Klar wird bei dem Gespräch auch, welche Hürden mitunter überwunden werden müssen, bis jemand wie Elvira T. sich an die KulturTafel wendet. Ihr trinkender und gewalttätiger Mann, von dem sie inzwischen geschieden ist, habe ihr immer gesagt, wenn sie sich für Kulturveranstaltungen interessierte: "Dort gehörst du nicht hin. Das machst du nicht. Das ist nichts für arme Leute." Und ihre Kinder hatten zunächst Bedenken, als sie sich für die KulturTafel anmeldete, weil sie sich schämten, arm zu sein. Inzwischen wissen sie jedoch, dass es "ganz normale Karten sind, mit denen man nicht auffällt", erklärt Elvira T.
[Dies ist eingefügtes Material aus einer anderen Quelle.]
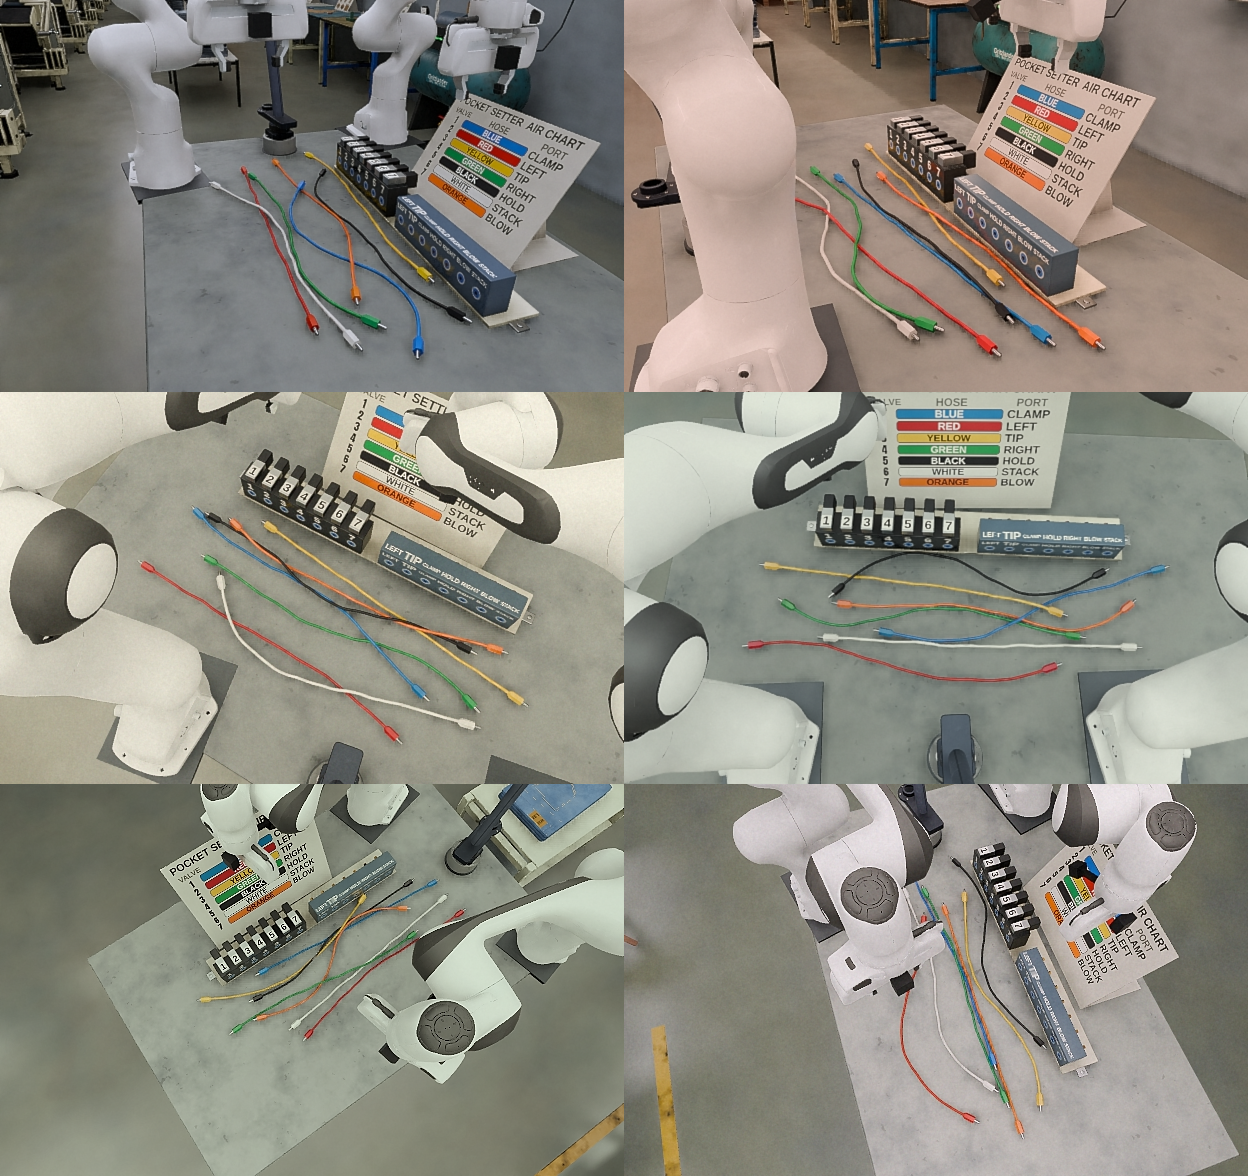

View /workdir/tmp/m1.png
"Wir fordern zum Hinschauen auf, wenn es um das Thema Armut geht, und bitten um Spenden für die KulturTafel, um Teilhabe, Chancengleichheit und den Zugang zum sozialen und gesellschaftlichen Leben zu ermöglichen", heißt es von Seiten der Diakonie Erlangen. Mit der KulturTafel setze man sich für die Entstigmatisierung armer Kinder, Frauen und Männer ein. Die Spenden werden für den laufenden Betrieb der KulturTafel benötigt und auch, weil für manche Kulturbereiche bisher noch Karten zugekauft werden müssen.

Spendenkonto: Diakonie Erlangen, IBAN: DE46 7635 0000 0060 0258 74, BIC: BYLADEM1ERH, Sparkasse Erlangen, Stichwort: Kultur für alle.